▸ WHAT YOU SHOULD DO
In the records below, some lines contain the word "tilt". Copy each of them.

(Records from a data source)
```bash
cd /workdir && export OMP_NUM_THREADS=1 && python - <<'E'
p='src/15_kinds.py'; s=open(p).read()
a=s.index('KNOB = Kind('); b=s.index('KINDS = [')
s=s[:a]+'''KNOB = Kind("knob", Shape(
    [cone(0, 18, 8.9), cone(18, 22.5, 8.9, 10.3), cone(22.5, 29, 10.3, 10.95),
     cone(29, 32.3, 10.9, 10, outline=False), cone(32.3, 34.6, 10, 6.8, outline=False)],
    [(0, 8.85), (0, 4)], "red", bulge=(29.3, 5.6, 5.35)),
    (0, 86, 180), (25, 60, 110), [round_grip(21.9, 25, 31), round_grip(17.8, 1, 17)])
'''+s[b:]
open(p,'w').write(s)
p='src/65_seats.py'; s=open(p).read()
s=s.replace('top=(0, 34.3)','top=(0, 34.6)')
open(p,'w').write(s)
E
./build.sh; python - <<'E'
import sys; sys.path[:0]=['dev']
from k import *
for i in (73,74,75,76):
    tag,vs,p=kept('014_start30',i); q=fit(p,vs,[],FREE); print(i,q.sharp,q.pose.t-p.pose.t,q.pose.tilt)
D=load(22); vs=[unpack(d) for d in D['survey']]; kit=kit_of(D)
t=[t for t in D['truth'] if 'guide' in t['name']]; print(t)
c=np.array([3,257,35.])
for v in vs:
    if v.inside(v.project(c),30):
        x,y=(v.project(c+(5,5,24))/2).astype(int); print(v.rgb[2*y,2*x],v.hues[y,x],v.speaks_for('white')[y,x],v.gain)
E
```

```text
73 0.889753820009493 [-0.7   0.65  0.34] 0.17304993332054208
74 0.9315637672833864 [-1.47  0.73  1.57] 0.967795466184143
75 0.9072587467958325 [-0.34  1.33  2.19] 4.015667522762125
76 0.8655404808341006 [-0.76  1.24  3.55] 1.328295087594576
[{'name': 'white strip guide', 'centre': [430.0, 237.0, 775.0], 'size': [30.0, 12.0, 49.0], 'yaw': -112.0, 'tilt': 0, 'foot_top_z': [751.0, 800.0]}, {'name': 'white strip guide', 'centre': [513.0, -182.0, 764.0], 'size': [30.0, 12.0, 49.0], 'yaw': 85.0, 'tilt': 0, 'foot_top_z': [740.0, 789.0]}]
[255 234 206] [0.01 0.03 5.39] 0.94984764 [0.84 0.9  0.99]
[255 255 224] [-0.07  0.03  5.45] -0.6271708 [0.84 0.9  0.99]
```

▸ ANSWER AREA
    tag,vs,p=kept('014_start30',i); q=fit(p,vs,[],FREE); print(i,q.sharp,q.pose.t-p.pose.t,q.pose.tilt)
[{'name': 'white strip guide', 'centre': [430.0, 237.0, 775.0], 'size': [30.0, 12.0, 49.0], 'yaw': -112.0, 'tilt': 0, 'foot_top_z': [751.0, 800.0]}, {'name': 'white strip guide', 'centre': [513.0, -182.0, 764.0], 'size': [30.0, 12.0, 49.0], 'yaw': 85.0, 'tilt': 0, 'foot_top_z': [740.0, 789.0]}]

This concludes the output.